Os capítulos mais extensos, e eu diria mais complexos, são aqueles que tratam das questões ambientais e de direitos humanos. Não é real que para alcançar bons patamares econômicos seja preciso enfraquecer regulamentações socioambientais. Essa divisão é um desserviço para o Brasil. O documento conecta os dois [temas], e apresenta evidências de que existem caminhos para um desenvolvimento responsável e sustentável no Brasil.
Trouxemos análises, historicamente contextualizadas, sobre aquecimento global e meio ambiente, crescimento econômico sustentável, fortalecimento de instituições e políticas democráticas, direitos dos trabalhadores, bem como a posição pública do atual governo brasileiro em temas como direitos dos povos indígenas, quilombolas, mulheres, comunidades LGBTQIA+, acesso a saúde e gestão da pandemia.

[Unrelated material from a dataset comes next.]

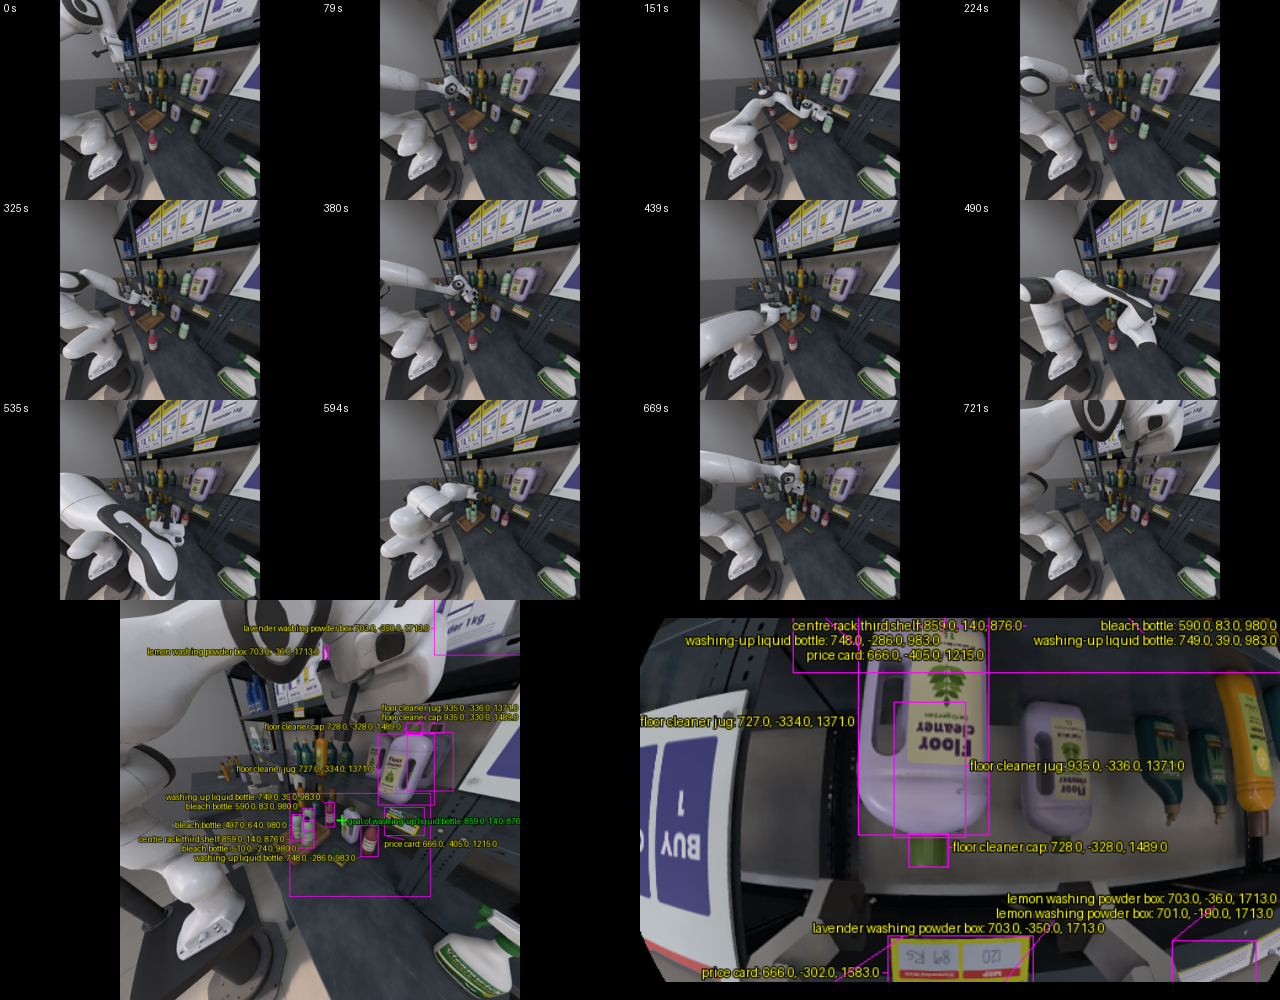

O informe faz recomendações concretas, como rever o Acordo de Salvaguardas Tecnológicas assinado por Bolsonaro e Trump, que impacta diretamente famílias quilombolas [que vivem na área da base de] Alcântara, no estado do Maranhão; restringir importações de madeira, soja e carne do Brasil advindas de áreas ilegalmente desmatadas, o que ja é previsto pela legislação americana; divulgar documentos confidenciais sobre a ditadura no Brasil e esclarecer a suposta participação dos EUA na operação Lava Jato.
De maneira geral, o informe recomenda que o atual governo dos EUA reveja as políticas externas da gestão de Donald Trump e sua influência no Brasil – o que impactou também outros países latino-americanos numa guinada perigosa à extrema direita.
GV: Ainda que tenha um discurso de liberdade e democracia, os Estados Unidos têm um histórico de intervencionismo na América Latina. Por que o trabalho com o governo americano é importante? Como garantir que a relação entre os países não coloca em risco a soberania do Brasil?
De modo geral, nos EUA, existe um desconhecimento grande sobre o Brasil, sua história, sua diversidade e suas complexidades. Com nossa rede de contatos, dentro e fora do governo, temos a responsabilidade de trazer questões que não são amplamente conhecidas no exterior e temos a oportunidade de apresentar os assuntos de maior peso no Brasil, que afetam o dia a dia da população.
Através do nosso trabalho com o Congresso dos dois países, conseguimos abrir diálogos entre representantes políticos, movimentos sociais e sociedade civil. Aprendemos e exportamos conhecimento. Esse tipo de diálogo aberto e bem informado entre dois países é a base da construção de relações bilaterais mais equitativas. Sem isso, ficamos mais vulneráveis a crises internas e externas, sejam elas econômicas, políticas ou sociais.
*Isabela Carvalho, que coordenou essa entrevista, é parte do Conselho Consultivo do Washington Brazil Office, parte da USNDB responsável pelo trabalho de advocacy da organização.